Banks need to become technology companies. This is the single most critical strategic driving force in the industry as we all approach another of those dates that sound like defining moments: 2020. Just a few months away and yet everything will have changed
for banks by then. Most of it already has.
While some banks have been through digital transformation, and some are currently in the midst of it, many have yet to fully embark on the journey, but regardless of where a bank may be, the industry is changing forever. “Different business models could
impact up to 80% of existing bank revenues by 2020”, observes
Accenture. Consider the following four trends:
- The demise of paper
People pay by phone or online. Everyone knows PayPal. New entrants (FinTechs) like
Venmo are now also picking up the gauntlet. “Overall, the UK made 15.4 billion cash payments in 2016 – an 11% drop from the 17.2 billion seen in 2015, with the total number of cash payments being equivalent to less than half
of all recorded transactions for the second year in a row”, reports
- The end of physical
Convenience is all-important to customers. As mobility develops further, ease-of-use will be critical. Money no longer has to be physical. If datacentres can evaporate into the cloud, why can’t money? It is, after all, simply an accepted form of exchange, so
if all parties agree to accept that the exchange can be represented in a different form, a virtual form, then so it will be.
- An intuitive world
All banks will be so agile in future that agility will no longer be discussed as a thing. It will just be the way banks work. An agile environment is one where more really can be done with less as organisations embrace the FinTech focus on cloud enablement.
- Data defines everything
Changes to core technologies today assimilate challenges such as GDPR readiness into longer term strategies. GDPR has been and will continue to be a driver for change. Banks are now reassessing and redesigning their data management practices and strategies.
Data will continue to proliferate as the technologies to harness it become more and more sophisticated and efficient. Regulations will evolve, but the lessons from GDPR will have stood many in good stead. All organisations will need to be in control of data
they hold, able to use it comfortably and confidently to more fully understand what their customers want.

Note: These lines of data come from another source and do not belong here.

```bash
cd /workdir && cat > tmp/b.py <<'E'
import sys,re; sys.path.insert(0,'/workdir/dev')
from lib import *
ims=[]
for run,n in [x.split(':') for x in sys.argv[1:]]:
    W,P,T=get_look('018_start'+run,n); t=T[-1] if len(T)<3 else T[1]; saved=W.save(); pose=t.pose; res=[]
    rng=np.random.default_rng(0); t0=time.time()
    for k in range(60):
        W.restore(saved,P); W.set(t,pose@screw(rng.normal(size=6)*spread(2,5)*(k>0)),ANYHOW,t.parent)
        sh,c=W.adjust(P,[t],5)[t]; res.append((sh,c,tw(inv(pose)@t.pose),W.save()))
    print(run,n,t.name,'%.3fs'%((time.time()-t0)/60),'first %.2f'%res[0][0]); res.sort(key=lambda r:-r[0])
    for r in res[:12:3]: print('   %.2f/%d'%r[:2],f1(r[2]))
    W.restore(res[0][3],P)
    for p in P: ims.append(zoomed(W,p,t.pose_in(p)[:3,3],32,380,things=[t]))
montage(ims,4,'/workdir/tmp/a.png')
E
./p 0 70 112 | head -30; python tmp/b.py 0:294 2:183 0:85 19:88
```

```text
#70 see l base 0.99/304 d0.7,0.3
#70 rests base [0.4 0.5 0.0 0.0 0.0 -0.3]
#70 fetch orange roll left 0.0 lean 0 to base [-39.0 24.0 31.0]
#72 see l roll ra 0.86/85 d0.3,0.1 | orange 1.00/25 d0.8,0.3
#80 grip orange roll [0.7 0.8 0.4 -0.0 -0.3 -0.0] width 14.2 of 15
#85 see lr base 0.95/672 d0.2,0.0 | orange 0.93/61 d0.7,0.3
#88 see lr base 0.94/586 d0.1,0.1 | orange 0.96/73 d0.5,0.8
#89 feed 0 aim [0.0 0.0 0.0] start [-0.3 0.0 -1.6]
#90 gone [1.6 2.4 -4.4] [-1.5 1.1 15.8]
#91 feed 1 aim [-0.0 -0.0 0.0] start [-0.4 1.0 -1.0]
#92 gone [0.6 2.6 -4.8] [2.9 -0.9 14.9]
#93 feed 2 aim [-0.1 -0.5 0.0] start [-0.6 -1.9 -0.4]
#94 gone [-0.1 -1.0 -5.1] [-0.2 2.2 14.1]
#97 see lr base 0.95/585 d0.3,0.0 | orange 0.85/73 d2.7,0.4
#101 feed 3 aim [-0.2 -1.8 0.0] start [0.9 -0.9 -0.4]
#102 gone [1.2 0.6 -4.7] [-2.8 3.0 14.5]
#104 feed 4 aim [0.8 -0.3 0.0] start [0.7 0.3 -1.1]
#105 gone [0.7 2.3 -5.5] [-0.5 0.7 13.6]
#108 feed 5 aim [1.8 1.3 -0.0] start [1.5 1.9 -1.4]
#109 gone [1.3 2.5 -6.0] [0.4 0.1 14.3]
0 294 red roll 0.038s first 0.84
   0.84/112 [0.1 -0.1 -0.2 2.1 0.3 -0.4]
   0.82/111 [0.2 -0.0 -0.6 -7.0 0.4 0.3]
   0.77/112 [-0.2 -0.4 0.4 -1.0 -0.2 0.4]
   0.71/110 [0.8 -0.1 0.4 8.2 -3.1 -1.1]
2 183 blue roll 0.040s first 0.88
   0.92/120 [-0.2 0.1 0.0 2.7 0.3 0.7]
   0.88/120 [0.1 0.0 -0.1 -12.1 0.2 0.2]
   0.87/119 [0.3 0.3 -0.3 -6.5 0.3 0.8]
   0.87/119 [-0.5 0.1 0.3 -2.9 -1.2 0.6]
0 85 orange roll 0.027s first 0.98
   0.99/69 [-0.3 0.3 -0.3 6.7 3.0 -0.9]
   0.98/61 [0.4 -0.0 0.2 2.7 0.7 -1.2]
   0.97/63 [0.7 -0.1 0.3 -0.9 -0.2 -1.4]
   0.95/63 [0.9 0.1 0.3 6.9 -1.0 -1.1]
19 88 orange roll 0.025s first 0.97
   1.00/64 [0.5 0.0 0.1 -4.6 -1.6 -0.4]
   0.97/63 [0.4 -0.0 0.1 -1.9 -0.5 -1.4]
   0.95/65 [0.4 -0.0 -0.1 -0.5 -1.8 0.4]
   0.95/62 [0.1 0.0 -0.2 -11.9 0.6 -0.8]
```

Today's customers are digital-savvy. Increasingly, they expect banks (and all other providers of financial services) to respond to this irresistible and inevitable trend. Being able to do so dictates that the core of the successful bank of the future is
built around technology, fundamentally accelerating capabilities by streamlining every traditional core service –money management and movement, lending, investments and savings.
By driving the essential change to digital, banks have an enormous opportunity to engage with customers more meaningfully than ever before, embracing true customer centricity to enhance services, and using data to understand customer needs to predict behaviours.
The theory is self-evident. Putting it into practice is a struggle.
Turning legacy into history
The legacy issue dominates change conversations. Most banks have vast legacy systems firmly cemented into their buildings, their IT infrastructures, their practices, their procedures, and how they serve their customers. These systems were built and designed
in a different world, for different customers, in a time far different to today. They're not designed for agility, yet as banks focus on simplicity of process and improved customer experience, the legacy estate holds them back.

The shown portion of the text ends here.